Noah’s ark on the Mount Ararat. Painted in 1570.

A group of scientists unveiled the first results last week of an ambitious effort to map the genes of tens of thousands of animal species, a project they said could help save animals from extinction down the line.

An international consortium involving over 50 institutions has announced an ambitious project to assemble high-quality genome sequences of all 66,000 vertebrate species on Earth, including all mammals, birds, reptiles, amphibians, and fish. With an estimated total cost of $600 million dollars, it truly is a project of biblical – Noah’s Ark – proportions.

The international Vertebrate Genomes Project (VGP), and its first release consists of 15 new, high-quality reference genomes for 14 species representing all five vertebrate classes – mammals, birds, reptiles, amphibians, and fishes.

The mission of the VGP is to provide high-quality, near error-free, and complete genome assemblies of all 66,000 vertebrate species on Earth to address fundamental questions in biology, disease, and conservation.

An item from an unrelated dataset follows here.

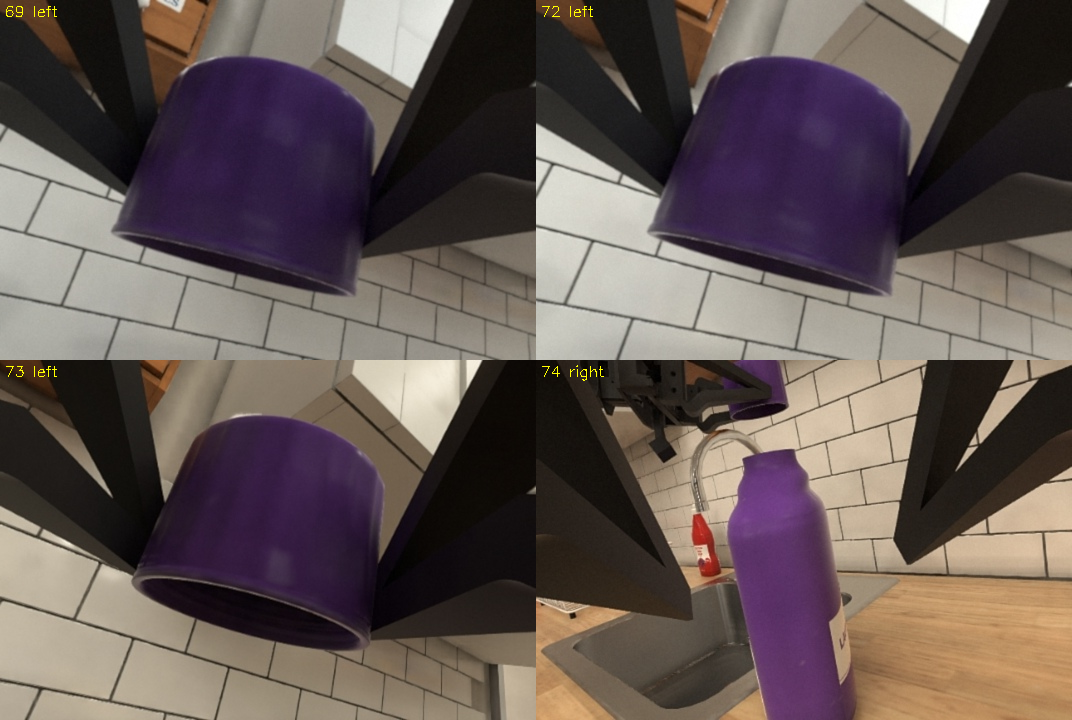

The new sequences are stored and publicly available in the Genome Ark database a new digital open-access library of genomes generated by the G10K-VGP consortium and hosted by Amazon, and will soon be processed for gene identifications in international public genome browsing and analyses databases, including the National Center for Biotechnology Information (NCBI), Ensembl, and University of California, Santa Cruz (UCSC) genome browser.

Sequencing the genome of tens of thousands of animals could easily take 10 years, according to Sadye Paez, program director for the project. But giving scientists access to this kind of information could help save rare species because it would give conservationists and biologists a new set of tools.

The researchers will refrain from combining male and female chromosomes into a single genome—a common practice that was resulting in far too many errors. Instead, the team will assemble both the paternal and maternal DNA of individuals in a process known as phasing.

The project has similarities with the Earth BioGenome Project, which seeks to catalog the genomes for 1.5 million species.